Seeking donations through the promise of providing public access requires Planning Approval for a material change-of-use. Already, properties purchased for conservation are being used for income-earning purposes, without planning approval and squatting is becoming an ever-increasing problem.
People and communities are integral components of the Queensland Government’s legislated definition of environment. Therefore any environmental campaign that is implicitly anti-people and/or anti-community, is by definition anti-environment. Daintree Rainforest Foundation Ltd has been registered by the Australian Charities and Not-for-profits Commission and successfully entered onto the Register of Environmental Organisations . Not only does it reside and very much belong to the community within the environment that it was established to protect, it is also constituted to c onsolidate the ecological bond between the inhabitant people of the Land (and their community) as constituent parts of the natural environment, by supporting their knowledge and traditional practices and their vital roles in environmental management and development, to ensure that the natural heritage of the Land has a cultural function in the life of this community.

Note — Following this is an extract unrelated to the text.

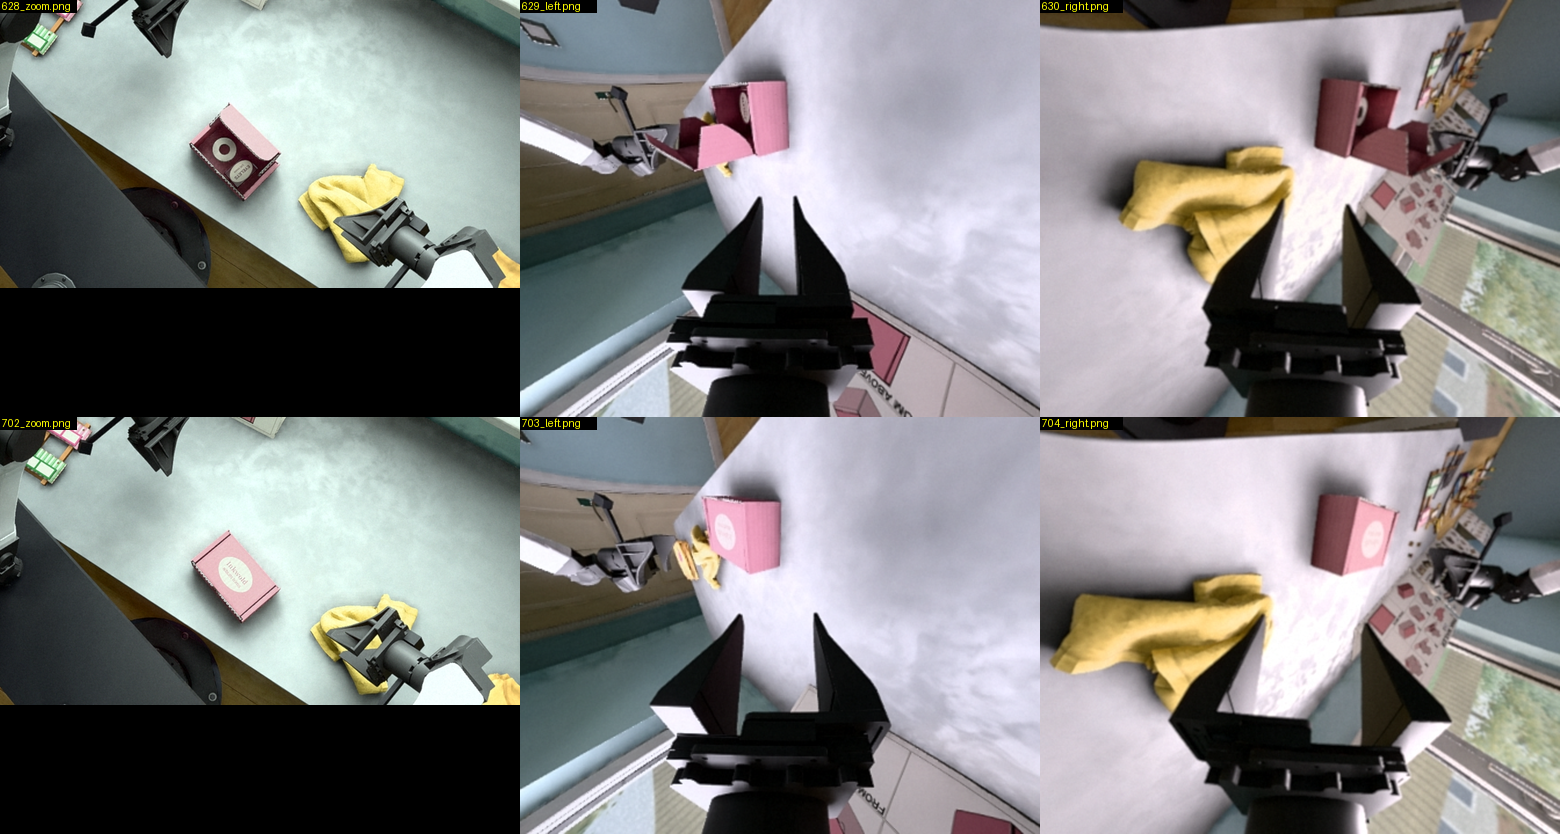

The Daintree Rainforest Foundation LTD must also perform its functions in a way that is consistent with the protection of the natural and cultural heritage values of the Land, including its inhabitant people and, as far as practicable, liaise, cooperate with and have regard to the traditions of the indigenous people particularly concerned with the Land.
Donations made to the Daintree Rainforest Fund support the Daintree Rainforest community custodianship and are eligible for a tax deduction under the Income Tax Assessment Act 1997 .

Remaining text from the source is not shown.